2. Relations between Japan and the US in Those Days

公開日 2021年11月12日

Blue-eyed Friendship Doll in Oyama Elementary School

 

2. Relations between Japan and the US in Those Days

The immigration from Japan to the US started in 1868 (the 1st year of the Meiji period), with the Meiji Restoration. At first, the immigrants headed toward the Hawaiian Islands, but since 1880s, the number of Japanese immigrants into North America increased, for in 1879 the California State Assembly passed the bill that Chinese immigration be prohibited. Since then, Japanese immigrants as cheap labor force increased in number, many of whom came from Chugoku and Kyushu Regions such as Hiroshima, Yamaguchi, Kumamoto and Fukuoka Prefecture. They were engaged in the railway construction or the mine development in central and western North America. Around 1905, the Japanese residents in the US amounted to about sixty thousand, about ten thousand of whom were laborers for the railway construction. Immigrant laborers were paid a dollar a day each. One dollar was worth two yen after the World War I. The immigrant laborers were paid more than twice as much as those working in Japan. In 1920, the US, as well as other countries, was struck by the First Great Depression. As the result, anti-Japanese movement arose, in which Americans exclaimed that Japanese should be expelled from California, claiming that the wages for American laborers were lowered and their jobs were deprived by the Japanese immigrants, who worked hard for low wages and sent what they earned to their own country. It is true that American society had a tendency toward Anglo-Saxon supremacy, but Americans might as well have been increasingly alarmed by the exclusive attitude of the Japanese immigrants, who were unwilling to assimilate into American society.

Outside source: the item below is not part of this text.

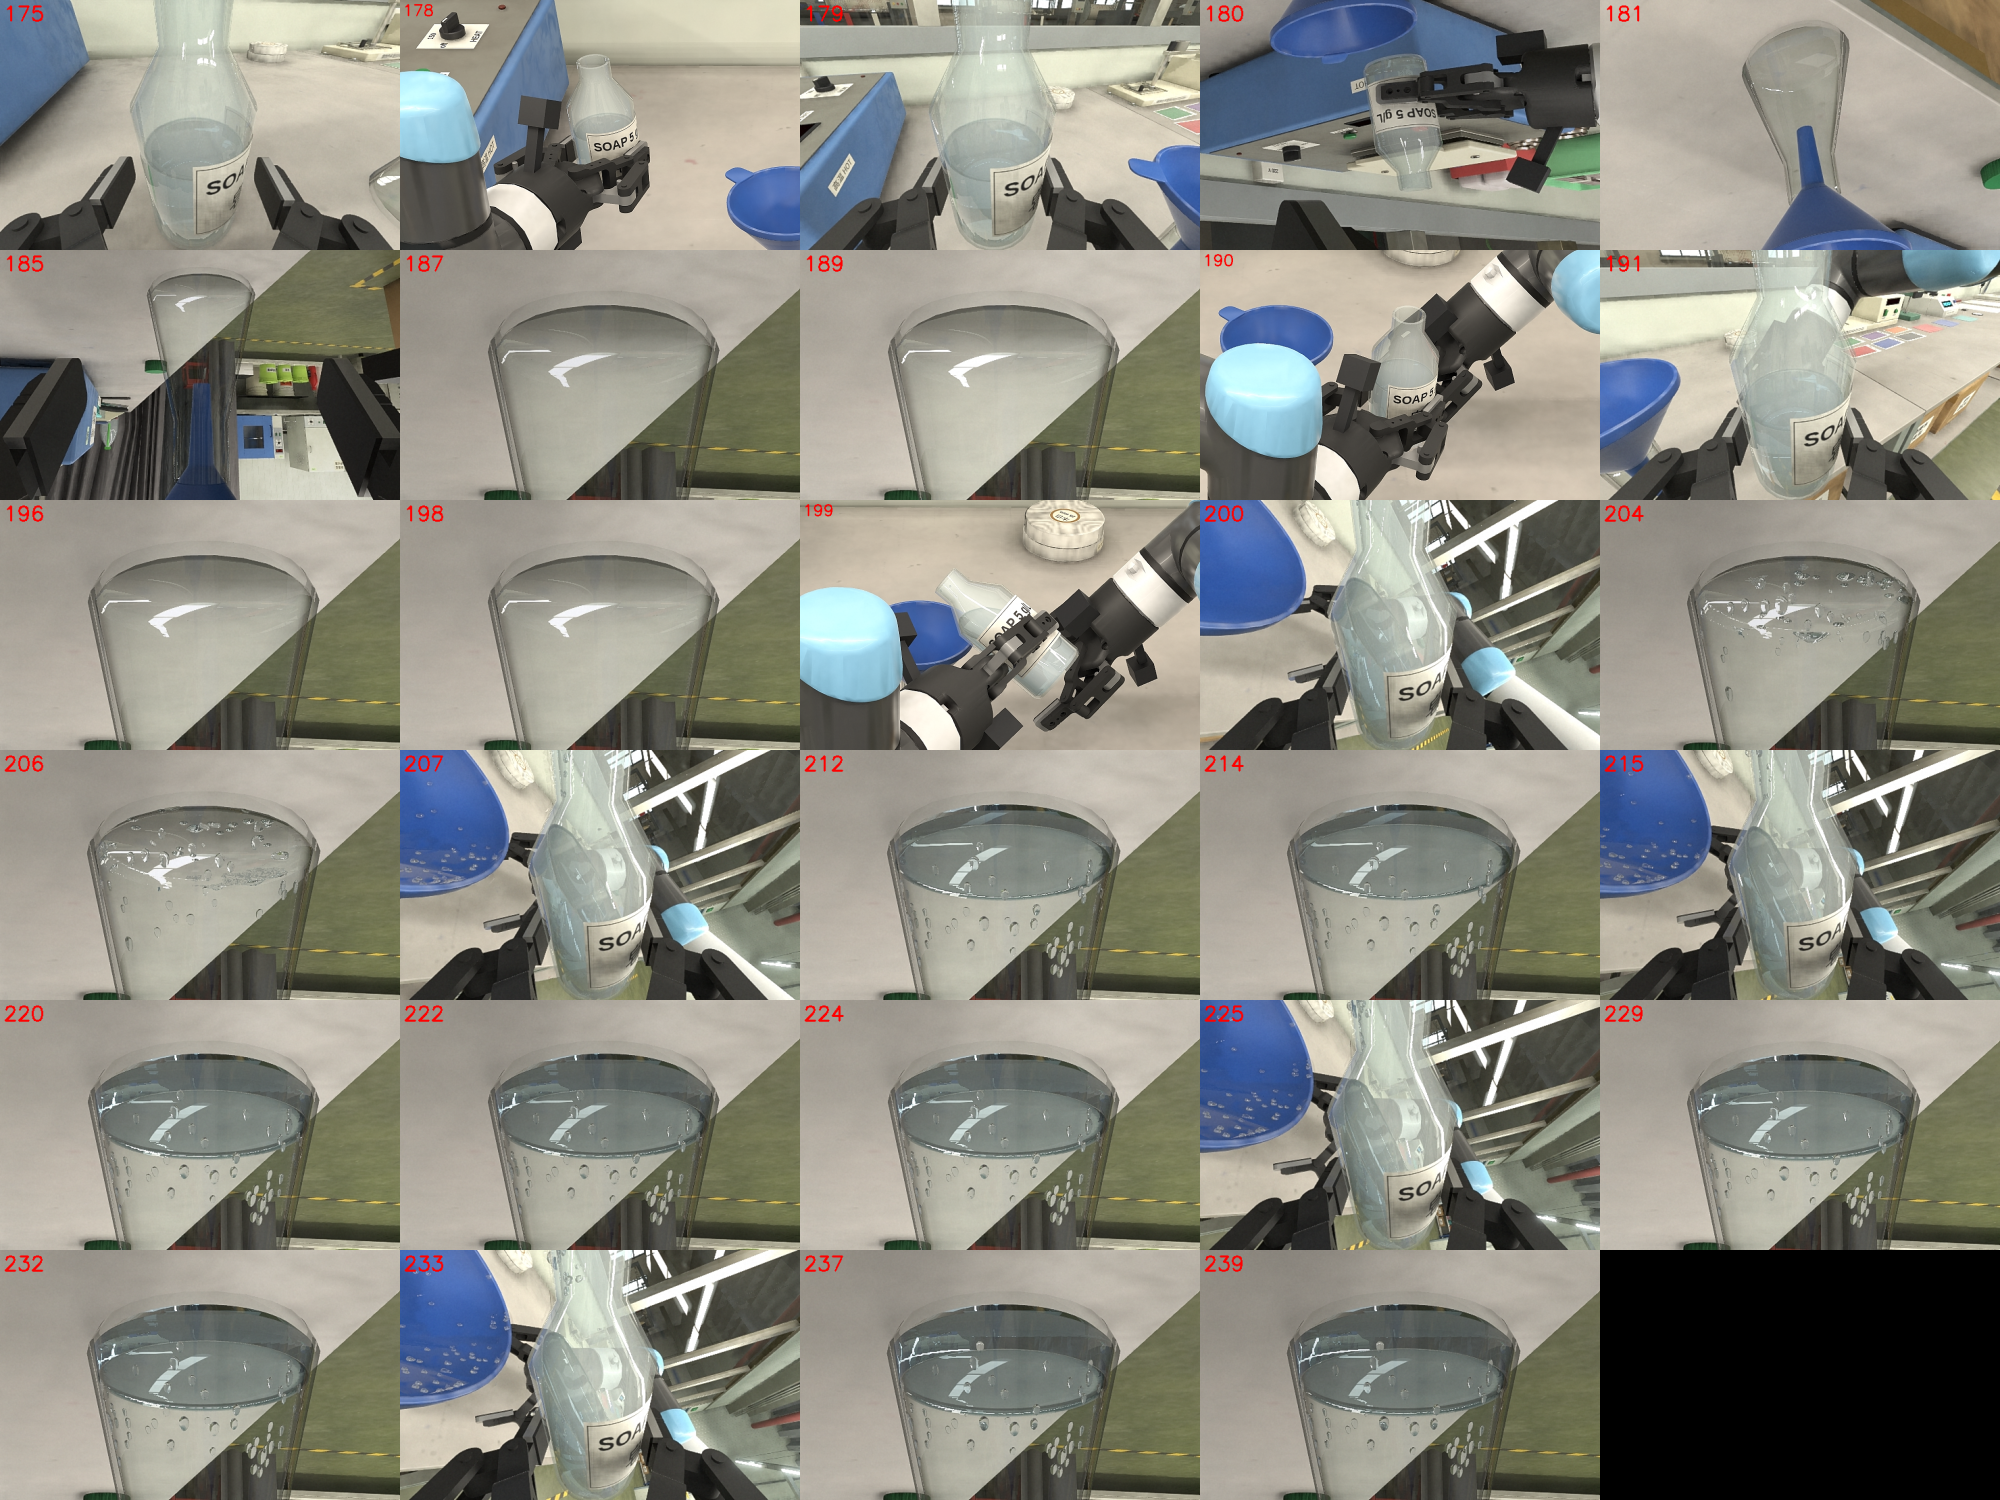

Since around the World War I (1914 ~ 1918), the relations between Japan and the US got worse and worse due to the conflict of interests concerning the colonial policies. In 1912, Yukio Ozaki, the mayor of Tokyo, concerned about this undesirable situation, presented Boston City with about 3,000 young cherry trees, hoping for the goodwill between the two countries.

The cherry trees grew up, and Cherry Blossom Festival held every year along Potomac River in Washington D.C. has been famous as the annual event celebrating the coming of spring. On the other hand, however, the fact that young dogwoods were presented Tokyo in return in 1915 is not known very much.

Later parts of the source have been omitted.